This has been a frustrating week and I'm guessing (hoping?) that some of you can relate and that I'm not too wayyyy out in LaLaLand. Probable MS... do I or don't I????
First, I had my yearly with my Primary Doctor. She did a very thorough exam and pointed out deficits/abnormals as she went. I'm OK with that. I knew what they were anyway. She reminded me to be careful on the stairs, advised cranberry juice to prevent UTI's due to bladder issues, agreed with my bowel routine to keep things moving along, renewed clonazepam for night-time leg spasms. She listened, advised, didn't make me feel crazy. She said "your MS may continue to give you problems with {insert countless weird symptoms here}" and instead of making me feel like a victim, she encouraged me to be proactive. I'm fine with not knowing for sure what is going on neurologically, as long as there she recognizes *something*.
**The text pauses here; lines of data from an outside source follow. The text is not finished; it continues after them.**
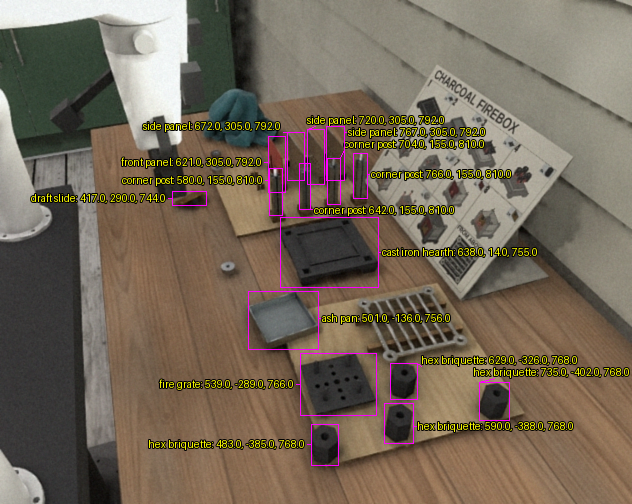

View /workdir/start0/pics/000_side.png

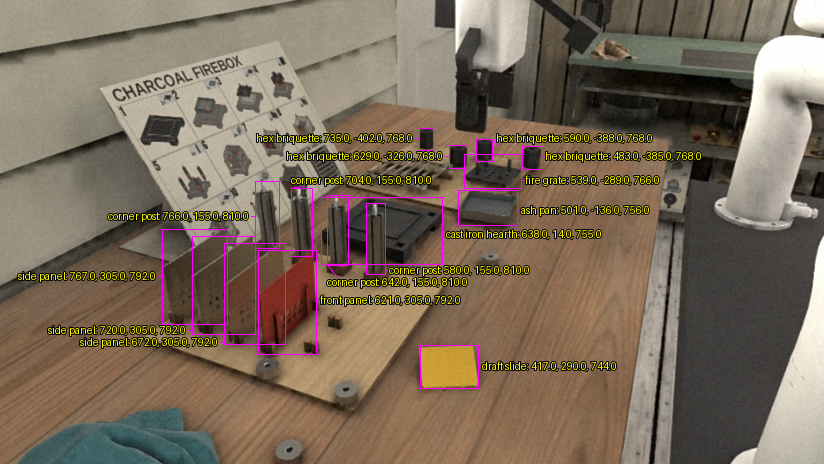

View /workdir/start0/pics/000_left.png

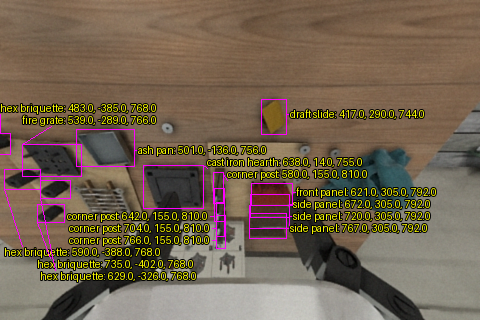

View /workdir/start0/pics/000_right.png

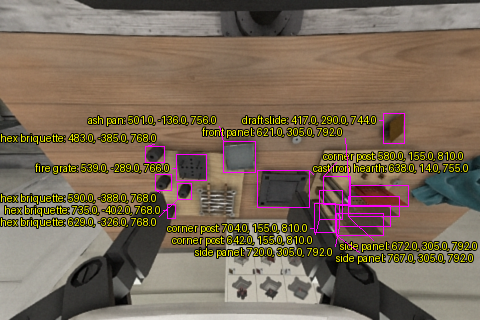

Then, my 3-month follow-up with my Neurologist (which fell in the middle of one of my nastiest days at work, as fate would have it). Pompous a$$. 5 minutes, no eye contact, a barely minimal neuro exam that ONLY tested cranial nerves (I was a stroke nurse, *I* could have done this to me... and I don't have problems with my tongue deviating or my eyebrows raising evenly... how about testing my reflexes and balance??). I told him about falling down the stairs last month and my leg buckling at least once/wk leaving me catching myself or on the floor. He says "may be seizures or black-outs". What should I do for follow-up/safety? "Less stress". Hmm, I'm right on that, Doc.
Bladder problems: "You have four children, of course you will have bladder problems". Well what about the 5 years after last child/before bladder problems began?? I was once the queen of the Kegels before I became the queen of the numbum last fall. He said "you need to see a urologist/gyne and they will test you and teach you exercises. But I don't know any good ones to refer you to, so ask your primary doctor. Here is a prescription for Detropan in the meantime" (bladder infections, here we come!!!) He says "We don't know what is going on, but stress and depression can be very psychosomatic" (uhhhh, what if I am not depressed, and my greatest stress right now is dealing with two pre-teen daughters?? LOL -- sure that IS stressful, but it's very doable :)
He left me feeling a little insane, imaginative, and problematic. The joys of the Specialists -- if they can't immediately nail something, it's hard on their ego's and they will rather abandon it than wait and see. I don't want an immediate diagnosis. I don't want a bunch of prescriptions. I just want to be safe, and I just want to know that I'm not imagining myself into numbness, electric zaps, tripping, weak legs, and bowel incontinence.
I know that they see some really creative patients... but that is not me. I don't have time for that. And I wouldn't have picked elimination failure as my symptom of choice if I did!!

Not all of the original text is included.